Du paradis
RENTREE LITTERAIRE 2024

Quel roman vertigineux, complexe et singulier à la fois, que propose Xavier-Marie Bonnot avec Place du paradis ! Une immersion dans notre actualité à partir de l’histoire d’une fugace rencontre qui va s’approfondir.
C’est plutôt un échange de regards où tout se dit dans le silence. Ainsi Pierre pourra comprendre, peut-être, le néant de Marie, sa solitude et son bannissement de la société française suite à ses actions. Seulement pourra-t-il découvrir pourquoi, elle s’est effacée de sa vie française !

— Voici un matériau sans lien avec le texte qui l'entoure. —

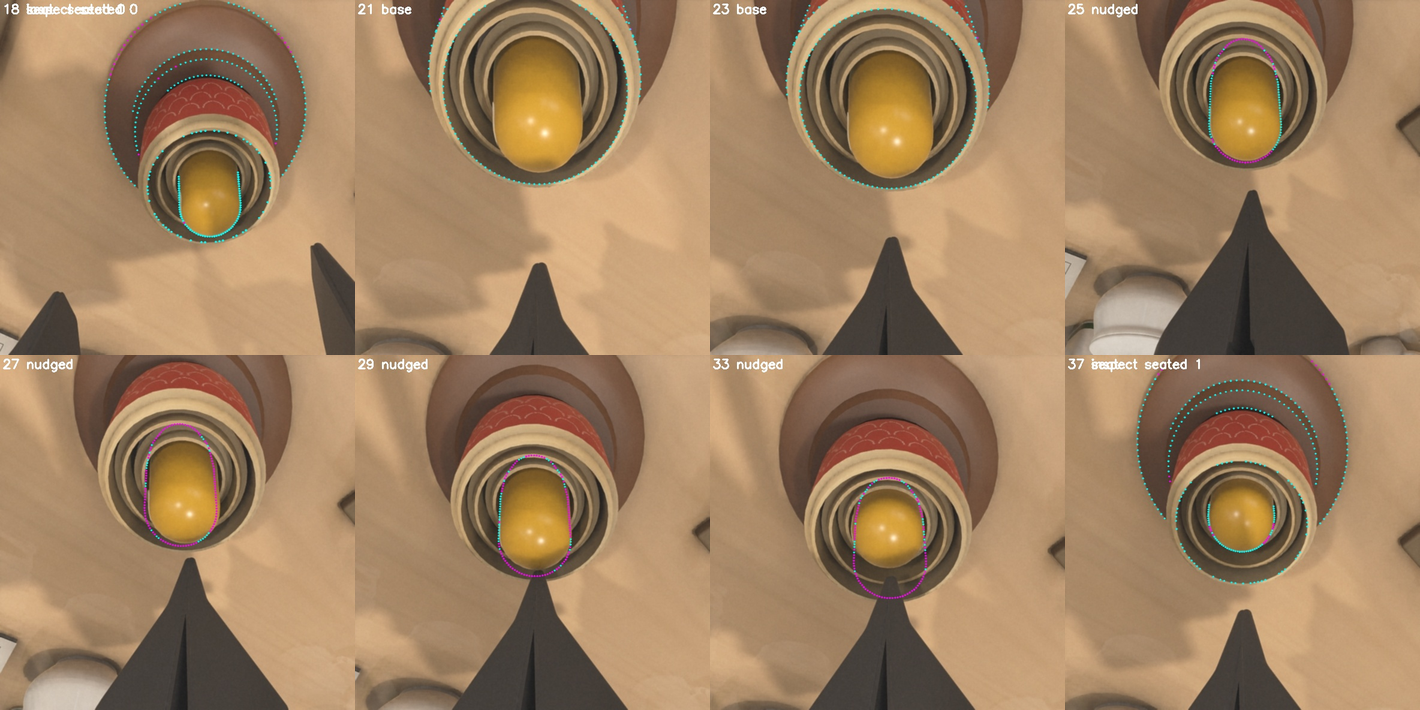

Ce roman dérange par les points qu’il développe, hors des sentiers imposés par la préséance politique. Il nous oblige à regarder là où on avait rangé le mal, loin, devenu en chaussant nos lunettes, si proche de nous. Car, l’Etat islamique, ce nouveau concentré de haine, se nourrit de nos fils et filles, ceux qui ont vécu dans notre culture, nimbés de notre histoire, et pourtant, ont été abandonnés, à un moment ou un autre… C’est cet abandon que raconte Xavier-Marie Bonnot en entrecoupant des extraits d’audition, de procès et de documents du califat de l’horreur.
Brins d’histoire
Marie Rouard est une adolescente esseulée dans son univers occidental avec une mère dont la futilité dérange la femme qui naît en elle, reléguant son histoire familiale dans le tiroir d’une commode. Sa blessure est bien plus profonde qu’une inégalité sociale.
Alors, lorsque l’amour passe près d’elle, elle s’y engouffre, sans réfléchir, comme un nouveau continent découvert. Elle deviendra « Umm Adam » pour lui rester fidèle. Lui, Fabien Marceau, devient rapidement Abou Mohammed al-adnani.
En changeant de noms, le lavage de cerveau peut s’opérer et l’immonde de l’inhumanité s’insérer plus profond en eux. Seulement est-il si différent du jeune étudiant qui s’est surnommé Mazlum, volontaire des YPG kurde qui tue en récitant les passages de l’Apocalypse.
Pierre Déjean n’est plus tout jeune c’est « un vagabond du réel » avec son appareil photo qu’il a promené sur tous les fronts pour rendre compte des guerres de notre siècle. Une façon pour lui d’essayer de comprendre son père, et ses silences sur ses années de guerre, aux côtés du plus grand des poètes français qui se faisait alors appeler Hypnos.
Il y a un certain temps, Esther l’a introduit au passé de Raqqa. Mais son appareil, il l’a raccroché souhaitant arrêter de documenter ce réel auquel il a consacré sa vie. Le regard échangé un jour de combats sur la Place du Paradis va le ramener dans sa complexité.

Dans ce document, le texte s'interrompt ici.